Potrebbe essere sostituita con “paradigma della complessità” in quanto gli autori in più
punti sottolineano la tendenza nella contemporaneità di fare riferimento a modelli medici di
normalità a-contestuali e di patologia lineari, perdendo di vista la complessità dell’oggetto di
osservazione della psicologia: la relazione.
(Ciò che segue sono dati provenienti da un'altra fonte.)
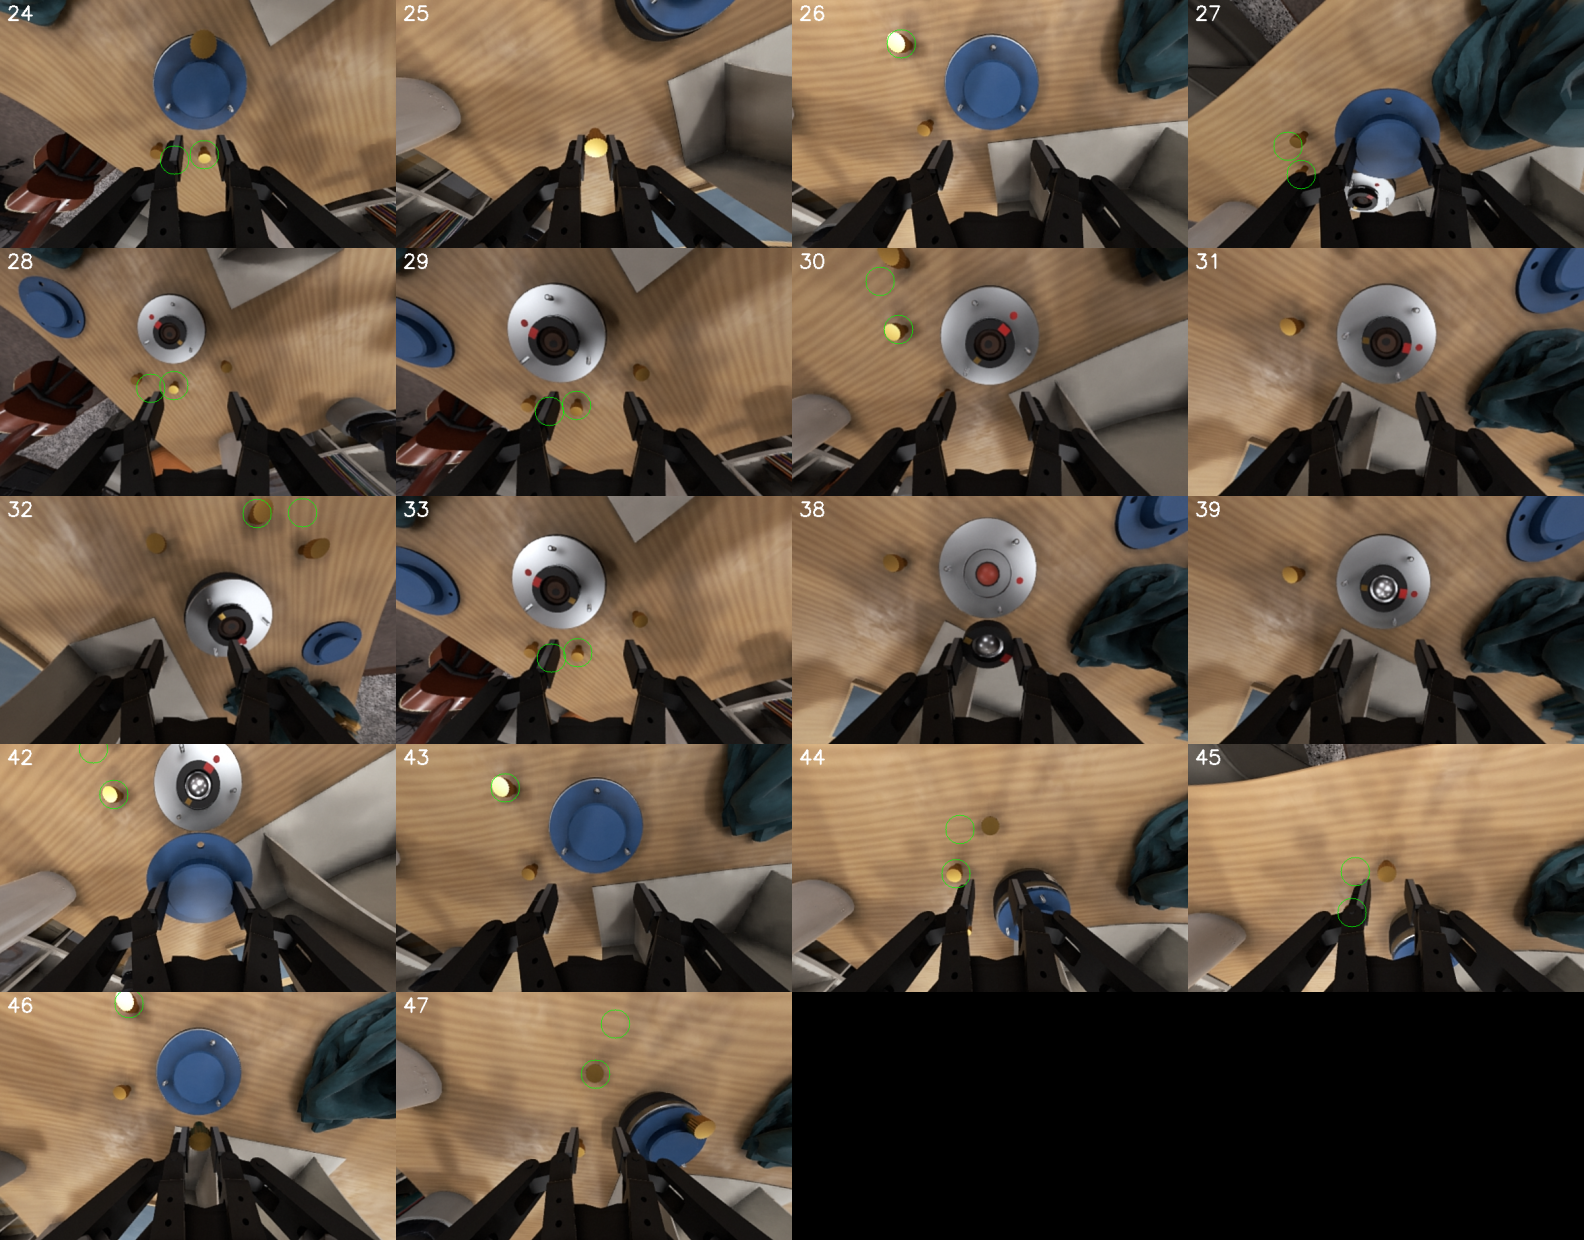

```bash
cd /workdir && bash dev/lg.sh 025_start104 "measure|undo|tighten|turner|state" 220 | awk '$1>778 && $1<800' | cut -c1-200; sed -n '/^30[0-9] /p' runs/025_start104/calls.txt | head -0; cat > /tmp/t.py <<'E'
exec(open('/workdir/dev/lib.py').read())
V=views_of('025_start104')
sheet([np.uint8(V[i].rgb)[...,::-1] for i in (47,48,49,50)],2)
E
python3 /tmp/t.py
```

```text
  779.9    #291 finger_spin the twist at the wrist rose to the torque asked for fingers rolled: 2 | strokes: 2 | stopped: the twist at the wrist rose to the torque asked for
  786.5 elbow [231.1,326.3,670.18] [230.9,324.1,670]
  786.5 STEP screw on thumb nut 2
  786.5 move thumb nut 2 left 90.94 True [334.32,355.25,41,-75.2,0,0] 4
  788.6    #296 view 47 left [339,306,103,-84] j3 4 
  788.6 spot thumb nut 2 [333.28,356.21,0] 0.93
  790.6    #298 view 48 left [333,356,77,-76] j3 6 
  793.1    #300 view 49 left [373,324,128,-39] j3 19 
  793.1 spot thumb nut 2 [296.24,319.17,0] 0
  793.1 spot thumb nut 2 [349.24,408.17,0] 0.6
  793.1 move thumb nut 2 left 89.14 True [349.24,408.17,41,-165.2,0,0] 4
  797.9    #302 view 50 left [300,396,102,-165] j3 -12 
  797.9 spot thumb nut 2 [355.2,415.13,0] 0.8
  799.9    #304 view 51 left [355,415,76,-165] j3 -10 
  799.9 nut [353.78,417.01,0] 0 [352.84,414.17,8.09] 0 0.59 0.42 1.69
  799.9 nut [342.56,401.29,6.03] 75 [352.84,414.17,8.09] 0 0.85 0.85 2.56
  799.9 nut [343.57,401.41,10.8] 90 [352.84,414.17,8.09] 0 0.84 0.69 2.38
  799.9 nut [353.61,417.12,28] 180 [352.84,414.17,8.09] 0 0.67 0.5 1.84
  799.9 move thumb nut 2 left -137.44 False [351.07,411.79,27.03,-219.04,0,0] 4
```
Alcuni esempi: studi dell’E.S.T., studi sulla longevità
Tentano di rendere universali prassi e fenomeni soggettivi, ignorando la complessità della
mente umana e del processo terapeutico.
● Sindrome di Haslemere anche per gli psicologi italiani
Il Simposio di Haslemere (1976) rappresenta un momento emblematico nella storia della
psicoanalisi internazionale, in cui importanti esponenti psicoanalisti si confrontarono sul
problema dell’identità psicoanalitica e sul ruolo degli psicoanalisti all’interno della comunità
scientifica.
Tuttavia, questo tentativo di chiarificazione si concluse in uno stallo teorico e pratico, dovuto
all’ambiguità che caratterizza la psicoanalisi (dovuta ad esempio a invischiamento con
identità dello psichiatra e comunità dogmatica di fedeli più che di scienziati).
La cosiddetta “sindrome di Haslemere” può essere interpretata come l’illusione che
l’appartenenza a una scuola di pensiero basti a definire l’identità professionale di uno
psicoanalista.
Questa sindrome, originariamente propria della psicoanalisi, viene oggi attribuita anche alla
psicologia clinica italiana.
Infatti, gli psicologi clinici italiani sembrano non aver sviluppato né un solido “concetto di sé”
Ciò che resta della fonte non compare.